- North American NES cover art
- Developer: Rare
- Publisher: Nintendo
- Producer: Tim Stamper Chris Stamper
- Composer: David Wise
- Platforms: Arcade, Nintendo Entertainment System
- Release: Arcade (VS. Slalom) 17 October 1986 NESNA: August 1987; EU: 15 October 1987;
- Genres: Sports, racing
- Mode: Single-player
- Arcade system: Nintendo VS. System

= Slalom (video game) =

1986 video game

Slalom, originally released as VS. Slalom, is a skiing sports video game developed by Rare and published by Nintendo for the Nintendo Entertainment System. It was first released in arcades in North America for the Nintendo VS. System in 1986, as with most Nintendo-published games of the era; it was then released for the console in North America in August 1987 and in Europe later that year. The player races in a series of downhill slalom skiing runs while navigating past flags and obstacles before time expires. It was developed by Tim and Chris Stamper and its music was composed by David Wise.

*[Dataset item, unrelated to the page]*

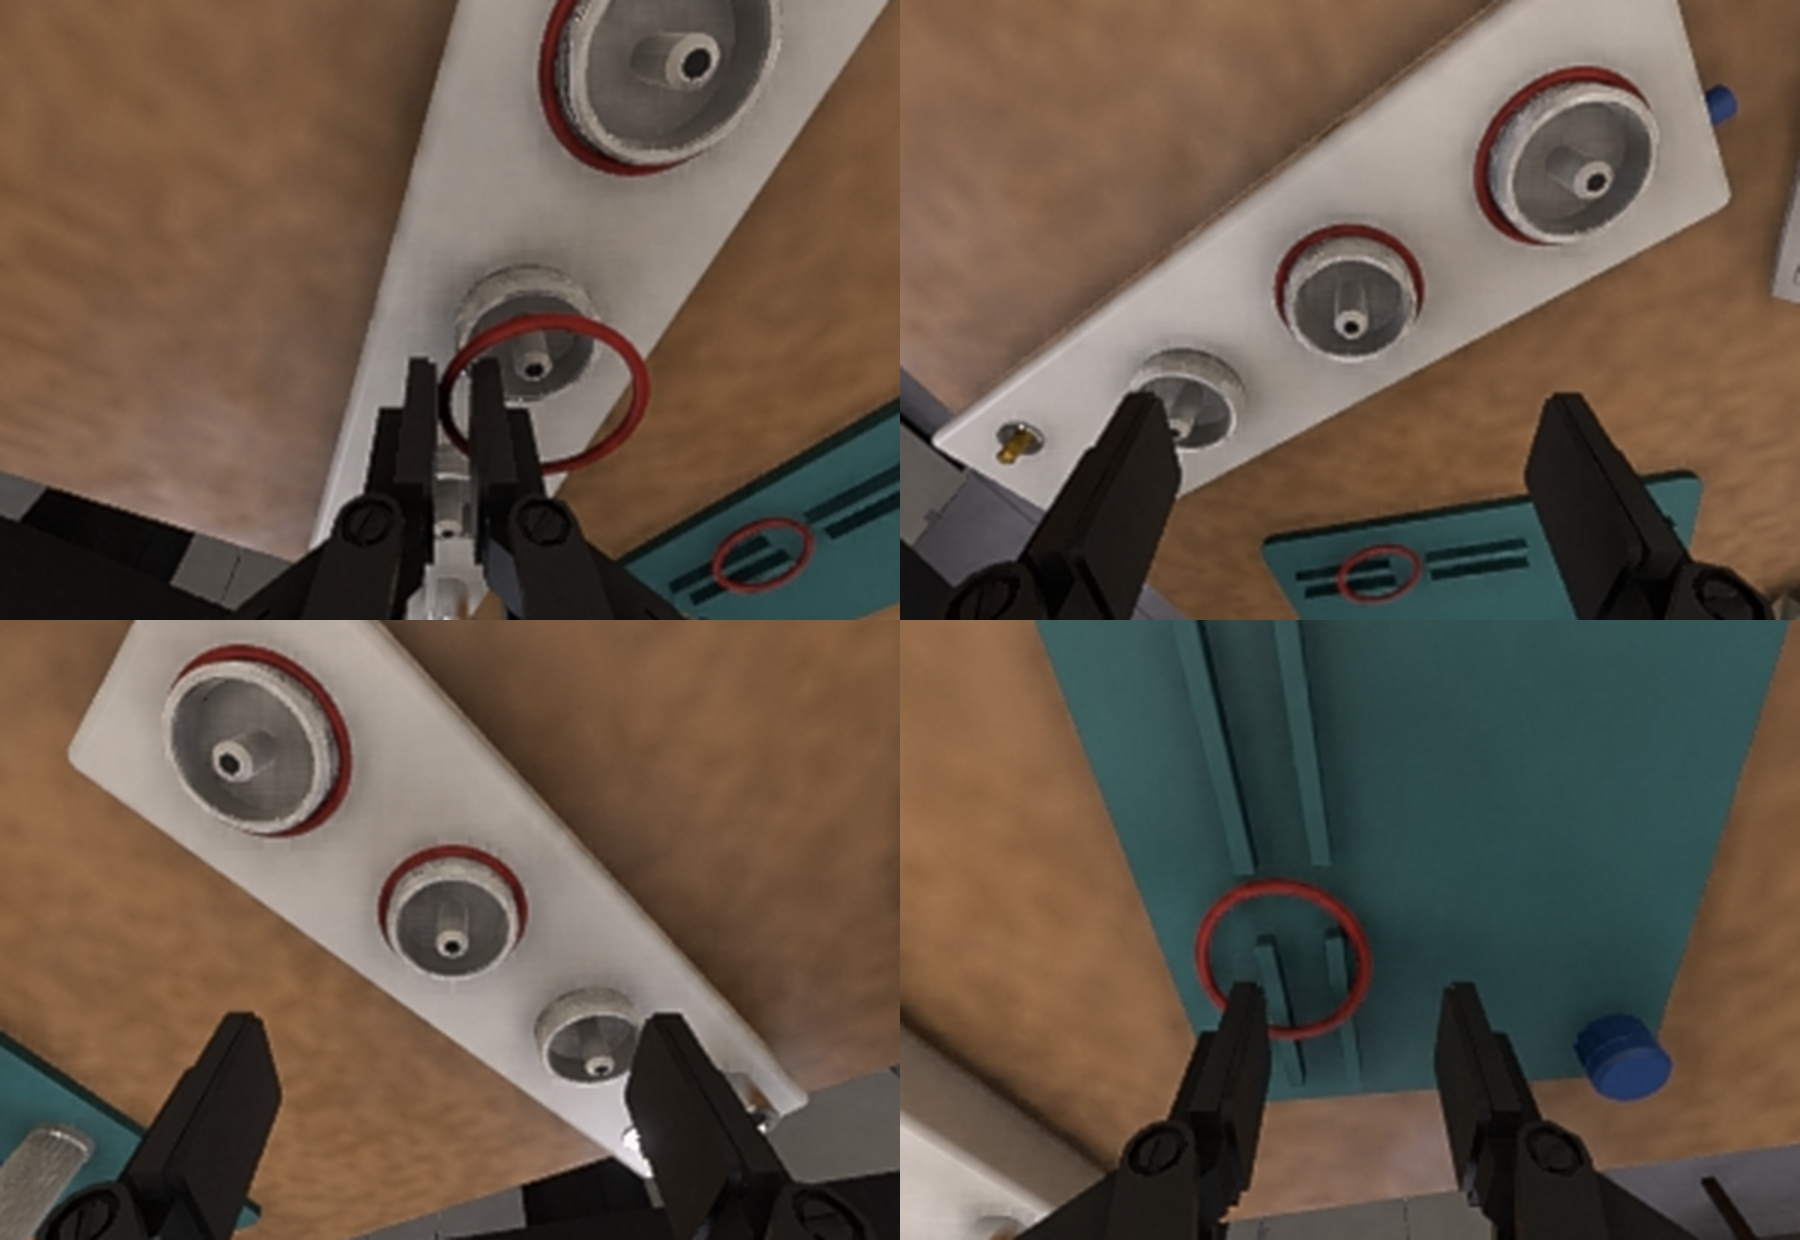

Slalom is the first NES game developed outside Japan (in this case, the United Kingdom), the Stamper brothers' first game released under the Rare brand and the first non-Japanese game to be published by Nintendo. Reviews from the 1980s found Slalom unrealistic, but largely appreciated its graphics and animations, and the original arcade version received praise for its innovative ski controls. In contrast, AllGames retrospective review called the game poorly made and rushed. The rights to Slalom was acquired by Microsoft through their acquisition of Rare, releasing the game in their 2015 Rare Replay compilation for the Xbox One.

== Gameplay ==

The player heads downhill.

Slalom is a single-player game in which players race downhill in a series of slalom skiing races. There are 24 downhill runs total that are evenly spread across three mountains. Before the game starts, players choose their mountain based on difficulty: Snowy Hill for beginners, Steep Peak for intermediate players, and Mount Nasty for experts. The goal for each run is to reach the finish line within the allotted time. Players must dodge obstacles including trees, flags, snowmen, sledders, and other skiers on their way downhill, or else they will tumble and lose time. With enough momentum, players can jump over these obstacles. Players must ski around flags to maintain their speed. If they ski on the wrong side of the flag, the racer will snowplow and slow down.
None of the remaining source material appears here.